PHR et Evolupharm dans les starting-blocks
« En Angleterre, le marché du médicament répond à la logique de l’offre et de la demande : les prix et les sources d’approvisionnement varient chaque mois. Mais les patients sont habitués à ces changements de traitement. Ce n’est pas le cas en France où l’on devrait d’abord lever les freins à l’acceptation des génériques et augmenter les parts de marché de ces spécialités, détaille Catherine Bourrienne-Bautista. Lorsque le marché aura dépassé 50 %, la situation pourrait éventuellement être reconsidérée. Toute mesure de déstabilisation du marché peut être dangereuse pour l’emploi, l’économie des officines et les économies attendues pour notre système de santé. Il faut savoir que les pharmaciens anglais doivent reverser à leur assurance maladie une partie des économies réalisées lors de la mise en concurrence et, dans un second temps, lorsque les prix baissent, leur marge diminue. »
Pour autant, PHR et Evolupharm, qui ont leurs propres gammes de génériques, sont prêts à répondre à des appels d’offres si la France mettait en œuvre un tel système. « Notre gamme est portée par le leader mondial Teva. Si, demain, nos adhérents sont confrontés à cette problématique, ils disposeront d’une molécule qu’ils pourront délivrer, observe Lucien Bennatan. Nous aurons une indépendance financière qui permettra au groupement de mettre en place les services. C’est pourquoi on attache de l’importance au développement de PHR Lab. » Pascal Geffray tient un discours semblable : « Avoir une gamme, EvoluGen, et des AMM à notre nom nous permet de rester maître d’œuvre. La mise en œuvre de contrats d’achat est envisageable si les volumes augmentent. Nous avons les moyens de le faire. »
L’ESSENTIEL
• L’Assurance maladie estime que les prix des génériques devraient être plus bas en France.

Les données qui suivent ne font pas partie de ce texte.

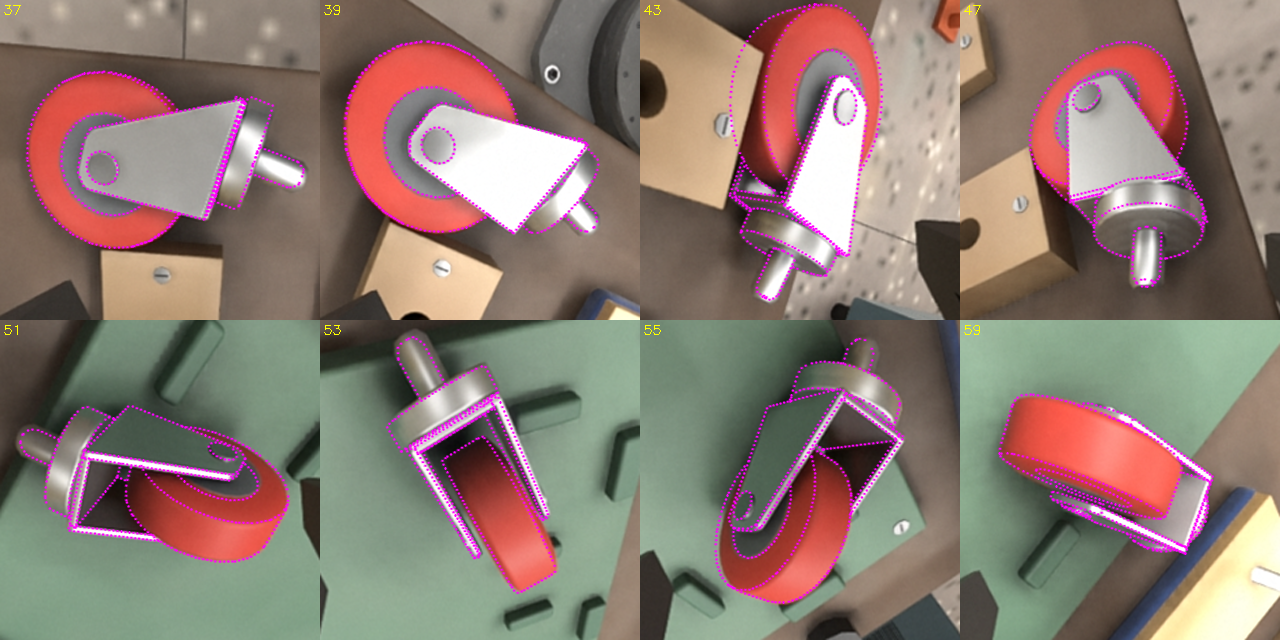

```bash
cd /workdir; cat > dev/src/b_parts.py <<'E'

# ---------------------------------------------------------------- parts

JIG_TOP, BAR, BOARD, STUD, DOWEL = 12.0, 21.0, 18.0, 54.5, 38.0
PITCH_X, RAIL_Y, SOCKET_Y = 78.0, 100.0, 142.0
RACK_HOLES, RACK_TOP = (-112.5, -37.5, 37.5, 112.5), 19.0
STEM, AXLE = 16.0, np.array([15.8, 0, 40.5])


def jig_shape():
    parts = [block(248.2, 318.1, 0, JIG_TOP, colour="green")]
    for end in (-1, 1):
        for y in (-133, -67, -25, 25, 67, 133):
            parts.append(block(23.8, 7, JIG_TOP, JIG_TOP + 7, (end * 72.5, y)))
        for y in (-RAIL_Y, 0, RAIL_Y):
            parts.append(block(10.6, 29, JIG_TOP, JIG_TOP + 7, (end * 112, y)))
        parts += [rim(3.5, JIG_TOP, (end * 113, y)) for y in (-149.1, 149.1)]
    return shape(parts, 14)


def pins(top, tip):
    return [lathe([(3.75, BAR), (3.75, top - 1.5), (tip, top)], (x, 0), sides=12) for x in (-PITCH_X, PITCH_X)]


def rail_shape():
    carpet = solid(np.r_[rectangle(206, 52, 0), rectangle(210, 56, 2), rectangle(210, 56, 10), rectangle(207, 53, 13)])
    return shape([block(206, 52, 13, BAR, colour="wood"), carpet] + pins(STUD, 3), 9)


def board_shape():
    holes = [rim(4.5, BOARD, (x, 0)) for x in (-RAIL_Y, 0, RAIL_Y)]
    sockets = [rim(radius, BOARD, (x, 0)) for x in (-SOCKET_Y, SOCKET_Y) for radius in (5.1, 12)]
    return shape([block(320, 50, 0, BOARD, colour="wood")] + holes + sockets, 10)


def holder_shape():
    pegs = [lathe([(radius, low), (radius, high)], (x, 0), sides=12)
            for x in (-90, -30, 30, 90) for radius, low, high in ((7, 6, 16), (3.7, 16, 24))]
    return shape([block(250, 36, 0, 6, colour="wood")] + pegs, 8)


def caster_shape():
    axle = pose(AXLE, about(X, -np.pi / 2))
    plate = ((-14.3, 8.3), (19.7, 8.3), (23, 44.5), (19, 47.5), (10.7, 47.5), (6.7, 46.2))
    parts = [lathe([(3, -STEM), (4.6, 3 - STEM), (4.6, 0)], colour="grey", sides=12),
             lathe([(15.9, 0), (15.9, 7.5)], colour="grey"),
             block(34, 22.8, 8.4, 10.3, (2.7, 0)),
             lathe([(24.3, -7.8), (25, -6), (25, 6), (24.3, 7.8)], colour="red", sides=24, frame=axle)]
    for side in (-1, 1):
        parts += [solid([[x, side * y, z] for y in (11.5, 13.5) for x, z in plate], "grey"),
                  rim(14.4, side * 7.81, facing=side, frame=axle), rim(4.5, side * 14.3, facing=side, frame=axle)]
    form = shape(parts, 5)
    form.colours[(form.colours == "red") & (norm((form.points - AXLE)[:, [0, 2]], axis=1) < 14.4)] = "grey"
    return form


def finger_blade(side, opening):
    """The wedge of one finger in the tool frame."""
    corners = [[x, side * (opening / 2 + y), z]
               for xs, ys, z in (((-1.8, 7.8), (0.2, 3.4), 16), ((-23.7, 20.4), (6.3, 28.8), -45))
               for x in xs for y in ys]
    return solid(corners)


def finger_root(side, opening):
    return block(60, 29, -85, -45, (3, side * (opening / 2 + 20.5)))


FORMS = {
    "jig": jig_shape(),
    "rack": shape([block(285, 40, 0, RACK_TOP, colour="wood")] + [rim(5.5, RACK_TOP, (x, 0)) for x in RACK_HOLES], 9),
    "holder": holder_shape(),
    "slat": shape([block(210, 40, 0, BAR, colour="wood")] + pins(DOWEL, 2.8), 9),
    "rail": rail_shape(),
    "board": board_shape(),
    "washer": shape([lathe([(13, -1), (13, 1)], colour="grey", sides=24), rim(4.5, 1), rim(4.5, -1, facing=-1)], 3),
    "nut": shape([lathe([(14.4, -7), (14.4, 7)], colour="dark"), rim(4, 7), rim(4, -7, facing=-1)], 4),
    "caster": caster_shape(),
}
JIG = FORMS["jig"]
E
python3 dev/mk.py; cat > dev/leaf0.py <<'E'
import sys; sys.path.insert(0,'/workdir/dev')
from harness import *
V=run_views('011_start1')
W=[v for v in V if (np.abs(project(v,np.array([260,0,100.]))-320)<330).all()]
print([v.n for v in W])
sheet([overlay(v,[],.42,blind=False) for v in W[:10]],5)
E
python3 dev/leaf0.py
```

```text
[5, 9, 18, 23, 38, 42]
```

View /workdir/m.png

• Selon ses calculs, les prix moyens de 74 molécules sont les plus élevés d’Europe, à l’exception de la Suisse.
• Le modèle anglais semble plus optimal que le modèle français.
• Les groupements envisageraient une négociation des prix avec les industriels à condition que le marché du générique se développe en France.
Servier accusé d’entrave aux génériques
Le laboratoire Servier a annoncé début septembre qu’il arrêtait à partir du 1er novembre la commercialisation de Diamicron 30 mg, spécialité de référence du groupe générique « gliclazide 30 mg ». Le groupe PHR dénonce l’utilisation d’« un nouveau subterfuge pour contourner la loi à des fins uniquement mercantiles » et reproche au laboratoire du princeps de « protéger ses revenus en décollant les prescriptions vers le Diamicron 60 mg » dont le brevet n’est pas encore arrivé à échéance.
En effet, comment, au comptoir, peut-on délivrer un générique dosé à 30 mg de gliclazide si le médecin prescrit du Diamicron 60 mg ? Dans ce cas, la substitution n’est pas autorisée… Et, de fait, les économies pour l’assurance maladie sont moindres !
Véronique Pungier
POLÉMIQUE SUR LES CHIFFRES
Pour effectuer ses calculs de prix moyens, l’Assurance maladie a pondéré les résultats par les volumes des 74 molécules.
Le Gemme conteste la méthodologie utilisée. Selon lui, sur les 74 molécules de l’étude, seule une trentaine est vendue dans les pays cités. La pondération par les volumes est biaisée par la posologie propre à chaque pays.
Le Gemme avait présenté en mars 2011 une étude économétrique tenant compte des paniers de chaque pays : les prix français étaient inférieurs de 14 % par rapport aux prix européens (0,18 € contre 0,21 €).